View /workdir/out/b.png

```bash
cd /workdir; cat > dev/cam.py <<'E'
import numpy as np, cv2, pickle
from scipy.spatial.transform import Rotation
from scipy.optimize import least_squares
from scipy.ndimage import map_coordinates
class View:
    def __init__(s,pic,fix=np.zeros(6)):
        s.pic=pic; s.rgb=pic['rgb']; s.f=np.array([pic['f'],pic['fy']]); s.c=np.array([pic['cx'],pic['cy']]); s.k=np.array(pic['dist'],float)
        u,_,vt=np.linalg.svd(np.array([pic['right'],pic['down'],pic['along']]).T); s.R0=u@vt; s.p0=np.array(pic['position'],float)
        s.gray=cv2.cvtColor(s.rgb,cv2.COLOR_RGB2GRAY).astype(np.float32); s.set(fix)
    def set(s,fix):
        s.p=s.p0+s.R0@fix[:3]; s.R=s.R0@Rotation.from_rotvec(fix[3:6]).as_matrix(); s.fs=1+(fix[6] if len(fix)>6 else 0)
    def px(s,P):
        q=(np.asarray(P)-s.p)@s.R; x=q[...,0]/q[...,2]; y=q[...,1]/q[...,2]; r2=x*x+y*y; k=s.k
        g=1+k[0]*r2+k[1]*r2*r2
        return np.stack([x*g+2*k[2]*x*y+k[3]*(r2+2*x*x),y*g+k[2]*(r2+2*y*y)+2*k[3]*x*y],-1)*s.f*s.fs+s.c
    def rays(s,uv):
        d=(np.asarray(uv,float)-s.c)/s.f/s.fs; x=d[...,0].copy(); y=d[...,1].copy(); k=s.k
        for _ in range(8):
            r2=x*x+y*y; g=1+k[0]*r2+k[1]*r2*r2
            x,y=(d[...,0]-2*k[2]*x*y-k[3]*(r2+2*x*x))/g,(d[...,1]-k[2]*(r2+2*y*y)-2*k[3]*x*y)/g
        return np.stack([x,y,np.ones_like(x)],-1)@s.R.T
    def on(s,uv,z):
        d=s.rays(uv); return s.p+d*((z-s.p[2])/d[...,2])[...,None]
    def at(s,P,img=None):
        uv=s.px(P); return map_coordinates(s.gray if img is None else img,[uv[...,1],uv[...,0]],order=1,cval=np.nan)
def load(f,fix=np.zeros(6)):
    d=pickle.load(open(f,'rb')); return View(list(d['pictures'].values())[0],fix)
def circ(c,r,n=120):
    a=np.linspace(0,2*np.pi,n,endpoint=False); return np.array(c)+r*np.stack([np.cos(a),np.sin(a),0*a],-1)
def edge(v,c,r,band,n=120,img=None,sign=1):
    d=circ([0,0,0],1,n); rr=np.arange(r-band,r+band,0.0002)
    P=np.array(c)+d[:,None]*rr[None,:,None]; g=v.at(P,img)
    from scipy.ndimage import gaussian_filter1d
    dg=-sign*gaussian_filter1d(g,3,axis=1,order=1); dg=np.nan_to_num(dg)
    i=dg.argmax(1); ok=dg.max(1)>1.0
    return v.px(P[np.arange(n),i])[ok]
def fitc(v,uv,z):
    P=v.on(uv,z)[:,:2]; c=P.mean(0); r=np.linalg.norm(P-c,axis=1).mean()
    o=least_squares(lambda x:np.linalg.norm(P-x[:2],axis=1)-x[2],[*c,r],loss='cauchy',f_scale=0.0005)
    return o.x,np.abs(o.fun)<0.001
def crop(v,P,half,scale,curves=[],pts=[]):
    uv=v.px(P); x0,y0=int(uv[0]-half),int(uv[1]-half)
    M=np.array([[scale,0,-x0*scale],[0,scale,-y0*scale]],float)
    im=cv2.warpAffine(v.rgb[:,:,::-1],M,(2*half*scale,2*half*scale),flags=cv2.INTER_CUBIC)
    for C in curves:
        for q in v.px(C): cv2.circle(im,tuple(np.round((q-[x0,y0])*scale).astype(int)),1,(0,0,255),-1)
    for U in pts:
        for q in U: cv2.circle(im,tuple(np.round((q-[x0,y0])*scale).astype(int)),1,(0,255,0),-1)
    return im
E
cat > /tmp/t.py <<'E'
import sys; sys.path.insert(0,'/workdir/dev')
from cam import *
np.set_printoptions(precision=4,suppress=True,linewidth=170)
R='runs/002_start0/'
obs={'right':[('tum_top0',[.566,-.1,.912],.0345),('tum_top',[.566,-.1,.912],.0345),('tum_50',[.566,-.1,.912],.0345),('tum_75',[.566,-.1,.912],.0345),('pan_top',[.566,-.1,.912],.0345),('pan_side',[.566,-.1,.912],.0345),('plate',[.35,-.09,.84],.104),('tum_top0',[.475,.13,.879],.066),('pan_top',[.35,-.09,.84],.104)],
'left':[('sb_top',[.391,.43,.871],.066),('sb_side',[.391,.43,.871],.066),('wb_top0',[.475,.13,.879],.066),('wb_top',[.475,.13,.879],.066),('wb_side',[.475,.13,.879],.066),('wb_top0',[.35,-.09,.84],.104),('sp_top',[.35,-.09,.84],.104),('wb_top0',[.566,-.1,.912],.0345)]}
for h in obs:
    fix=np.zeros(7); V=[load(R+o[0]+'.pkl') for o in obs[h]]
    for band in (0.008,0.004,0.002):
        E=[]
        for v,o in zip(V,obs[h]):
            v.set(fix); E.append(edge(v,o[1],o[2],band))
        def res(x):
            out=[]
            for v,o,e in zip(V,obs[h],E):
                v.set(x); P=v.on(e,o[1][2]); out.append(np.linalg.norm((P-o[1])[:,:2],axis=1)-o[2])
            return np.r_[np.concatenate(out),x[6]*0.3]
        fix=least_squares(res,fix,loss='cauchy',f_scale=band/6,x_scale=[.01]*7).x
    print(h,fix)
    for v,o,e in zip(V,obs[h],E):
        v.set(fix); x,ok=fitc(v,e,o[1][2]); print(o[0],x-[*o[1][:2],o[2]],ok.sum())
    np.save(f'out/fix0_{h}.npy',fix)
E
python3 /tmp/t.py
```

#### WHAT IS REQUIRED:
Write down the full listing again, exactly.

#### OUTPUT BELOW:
View /workdir/out/b.png

```bash
cd /workdir; cat > dev/cam.py <<'E'
import numpy as np, cv2, pickle
from scipy.spatial.transform import Rotation
from scipy.optimize import least_squares
from scipy.ndimage import map_coordinates
class View:
    def __init__(s,pic,fix=np.zeros(6)):
        s.pic=pic; s.rgb=pic['rgb']; s.f=np.array([pic['f'],pic['fy']]); s.c=np.array([pic['cx'],pic['cy']]); s.k=np.array(pic['dist'],float)
        u,_,vt=np.linalg.svd(np.array([pic['right'],pic['down'],pic['along']]).T); s.R0=u@vt; s.p0=np.array(pic['position'],float)
        s.gray=cv2.cvtColor(s.rgb,cv2.COLOR_RGB2GRAY).astype(np.float32); s.set(fix)
    def set(s,fix):
        s.p=s.p0+s.R0@fix[:3]; s.R=s.R0@Rotation.from_rotvec(fix[3:6]).as_matrix(); s.fs=1+(fix[6] if len(fix)>6 else 0)
    def px(s,P):
        q=(np.asarray(P)-s.p)@s.R; x=q[...,0]/q[...,2]; y=q[...,1]/q[...,2]; r2=x*x+y*y; k=s.k
        g=1+k[0]*r2+k[1]*r2*r2
        return np.stack([x*g+2*k[2]*x*y+k[3]*(r2+2*x*x),y*g+k[2]*(r2+2*y*y)+2*k[3]*x*y],-1)*s.f*s.fs+s.c
    def rays(s,uv):
        d=(np.asarray(uv,float)-s.c)/s.f/s.fs; x=d[...,0].copy(); y=d[...,1].copy(); k=s.k
        for _ in range(8):
            r2=x*x+y*y; g=1+k[0]*r2+k[1]*r2*r2
            x,y=(d[...,0]-2*k[2]*x*y-k[3]*(r2+2*x*x))/g,(d[...,1]-k[2]*(r2+2*y*y)-2*k[3]*x*y)/g
        return np.stack([x,y,np.ones_like(x)],-1)@s.R.T
    def on(s,uv,z):
        d=s.rays(uv); return s.p+d*((z-s.p[2])/d[...,2])[...,None]
    def at(s,P,img=None):
        uv=s.px(P); return map_coordinates(s.gray if img is None else img,[uv[...,1],uv[...,0]],order=1,cval=np.nan)
def load(f,fix=np.zeros(6)):
    d=pickle.load(open(f,'rb')); return View(list(d['pictures'].values())[0],fix)
def circ(c,r,n=120):
    a=np.linspace(0,2*np.pi,n,endpoint=False); return np.array(c)+r*np.stack([np.cos(a),np.sin(a),0*a],-1)
def edge(v,c,r,band,n=120,img=None,sign=1):
    d=circ([0,0,0],1,n); rr=np.arange(r-band,r+band,0.0002)
    P=np.array(c)+d[:,None]*rr[None,:,None]; g=v.at(P,img)
    from scipy.ndimage import gaussian_filter1d
    dg=-sign*gaussian_filter1d(g,3,axis=1,order=1); dg=np.nan_to_num(dg)
    i=dg.argmax(1); ok=dg.max(1)>1.0
    return v.px(P[np.arange(n),i])[ok]
def fitc(v,uv,z):
    P=v.on(uv,z)[:,:2]; c=P.mean(0); r=np.linalg.norm(P-c,axis=1).mean()
    o=least_squares(lambda x:np.linalg.norm(P-x[:2],axis=1)-x[2],[*c,r],loss='cauchy',f_scale=0.0005)
    return o.x,np.abs(o.fun)<0.001
def crop(v,P,half,scale,curves=[],pts=[]):
    uv=v.px(P); x0,y0=int(uv[0]-half),int(uv[1]-half)
    M=np.array([[scale,0,-x0*scale],[0,scale,-y0*scale]],float)
    im=cv2.warpAffine(v.rgb[:,:,::-1],M,(2*half*scale,2*half*scale),flags=cv2.INTER_CUBIC)
    for C in curves:
        for q in v.px(C): cv2.circle(im,tuple(np.round((q-[x0,y0])*scale).astype(int)),1,(0,0,255),-1)
    for U in pts:
        for q in U: cv2.circle(im,tuple(np.round((q-[x0,y0])*scale).astype(int)),1,(0,255,0),-1)
    return im
E
cat > /tmp/t.py <<'E'
import sys; sys.path.insert(0,'/workdir/dev')
from cam import *
np.set_printoptions(precision=4,suppress=True,linewidth=170)
R='runs/002_start0/'
obs={'right':[('tum_top0',[.566,-.1,.912],.0345),('tum_top',[.566,-.1,.912],.0345),('tum_50',[.566,-.1,.912],.0345),('tum_75',[.566,-.1,.912],.0345),('pan_top',[.566,-.1,.912],.0345),('pan_side',[.566,-.1,.912],.0345),('plate',[.35,-.09,.84],.104),('tum_top0',[.475,.13,.879],.066),('pan_top',[.35,-.09,.84],.104)],
'left':[('sb_top',[.391,.43,.871],.066),('sb_side',[.391,.43,.871],.066),('wb_top0',[.475,.13,.879],.066),('wb_top',[.475,.13,.879],.066),('wb_side',[.475,.13,.879],.066),('wb_top0',[.35,-.09,.84],.104),('sp_top',[.35,-.09,.84],.104),('wb_top0',[.566,-.1,.912],.0345)]}
for h in obs:
    fix=np.zeros(7); V=[load(R+o[0]+'.pkl') for o in obs[h]]
    for band in (0.008,0.004,0.002):
        E=[]
        for v,o in zip(V,obs[h]):
            v.set(fix); E.append(edge(v,o[1],o[2],band))
        def res(x):
            out=[]
            for v,o,e in zip(V,obs[h],E):
                v.set(x); P=v.on(e,o[1][2]); out.append(np.linalg.norm((P-o[1])[:,:2],axis=1)-o[2])
            return np.r_[np.concatenate(out),x[6]*0.3]
        fix=least_squares(res,fix,loss='cauchy',f_scale=band/6,x_scale=[.01]*7).x
    print(h,fix)
    for v,o,e in zip(V,obs[h],E):
        v.set(fix); x,ok=fitc(v,e,o[1][2]); print(o[0],x-[*o[1][:2],o[2]],ok.sum())
    np.save(f'out/fix0_{h}.npy',fix)
E
python3 /tmp/t.py
```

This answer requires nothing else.